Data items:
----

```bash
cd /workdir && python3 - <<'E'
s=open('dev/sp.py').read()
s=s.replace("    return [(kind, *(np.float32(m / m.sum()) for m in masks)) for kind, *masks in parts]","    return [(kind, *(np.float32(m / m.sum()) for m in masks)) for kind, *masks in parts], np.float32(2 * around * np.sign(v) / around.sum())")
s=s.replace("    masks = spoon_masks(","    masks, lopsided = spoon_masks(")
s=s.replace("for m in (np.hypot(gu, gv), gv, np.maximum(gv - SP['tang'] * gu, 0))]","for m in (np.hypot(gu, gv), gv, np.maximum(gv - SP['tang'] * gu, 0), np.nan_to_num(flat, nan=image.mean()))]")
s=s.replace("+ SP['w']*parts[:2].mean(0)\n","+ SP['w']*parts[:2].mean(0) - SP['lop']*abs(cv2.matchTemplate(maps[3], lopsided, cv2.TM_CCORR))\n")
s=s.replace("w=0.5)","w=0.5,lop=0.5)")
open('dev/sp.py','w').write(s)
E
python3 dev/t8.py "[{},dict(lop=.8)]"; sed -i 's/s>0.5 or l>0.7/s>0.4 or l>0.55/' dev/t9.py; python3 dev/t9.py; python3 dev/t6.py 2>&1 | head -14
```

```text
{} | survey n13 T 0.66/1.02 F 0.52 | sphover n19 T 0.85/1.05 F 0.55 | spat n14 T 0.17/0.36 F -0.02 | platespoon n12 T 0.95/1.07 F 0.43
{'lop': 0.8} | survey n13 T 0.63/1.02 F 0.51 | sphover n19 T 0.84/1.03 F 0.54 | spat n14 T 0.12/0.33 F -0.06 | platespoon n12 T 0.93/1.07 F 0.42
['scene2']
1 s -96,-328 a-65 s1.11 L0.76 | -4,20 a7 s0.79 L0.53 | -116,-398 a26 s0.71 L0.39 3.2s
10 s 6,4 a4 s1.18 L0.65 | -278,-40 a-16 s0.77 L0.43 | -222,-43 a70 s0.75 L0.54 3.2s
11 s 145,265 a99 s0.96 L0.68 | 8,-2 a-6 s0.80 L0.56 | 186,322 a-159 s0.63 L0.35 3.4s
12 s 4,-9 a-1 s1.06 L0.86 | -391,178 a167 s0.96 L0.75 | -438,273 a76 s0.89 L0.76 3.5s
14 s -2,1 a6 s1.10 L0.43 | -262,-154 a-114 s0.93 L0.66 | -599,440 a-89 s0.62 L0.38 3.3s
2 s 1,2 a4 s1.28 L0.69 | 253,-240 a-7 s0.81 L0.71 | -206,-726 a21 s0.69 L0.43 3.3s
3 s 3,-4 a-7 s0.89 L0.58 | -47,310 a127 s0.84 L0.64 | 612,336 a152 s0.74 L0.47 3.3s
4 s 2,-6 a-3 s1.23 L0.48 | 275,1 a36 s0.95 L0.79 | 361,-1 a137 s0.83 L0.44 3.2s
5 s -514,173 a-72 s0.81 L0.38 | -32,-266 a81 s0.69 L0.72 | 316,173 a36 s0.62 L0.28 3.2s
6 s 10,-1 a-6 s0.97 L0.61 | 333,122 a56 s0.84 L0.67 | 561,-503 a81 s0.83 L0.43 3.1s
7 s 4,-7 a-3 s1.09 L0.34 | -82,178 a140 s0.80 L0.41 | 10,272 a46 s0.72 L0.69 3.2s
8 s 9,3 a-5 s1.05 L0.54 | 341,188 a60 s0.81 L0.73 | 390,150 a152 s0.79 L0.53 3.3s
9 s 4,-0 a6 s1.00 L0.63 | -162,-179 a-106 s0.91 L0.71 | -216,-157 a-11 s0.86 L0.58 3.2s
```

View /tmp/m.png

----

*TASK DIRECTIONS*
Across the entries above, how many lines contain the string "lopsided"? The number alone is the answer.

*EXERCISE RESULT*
2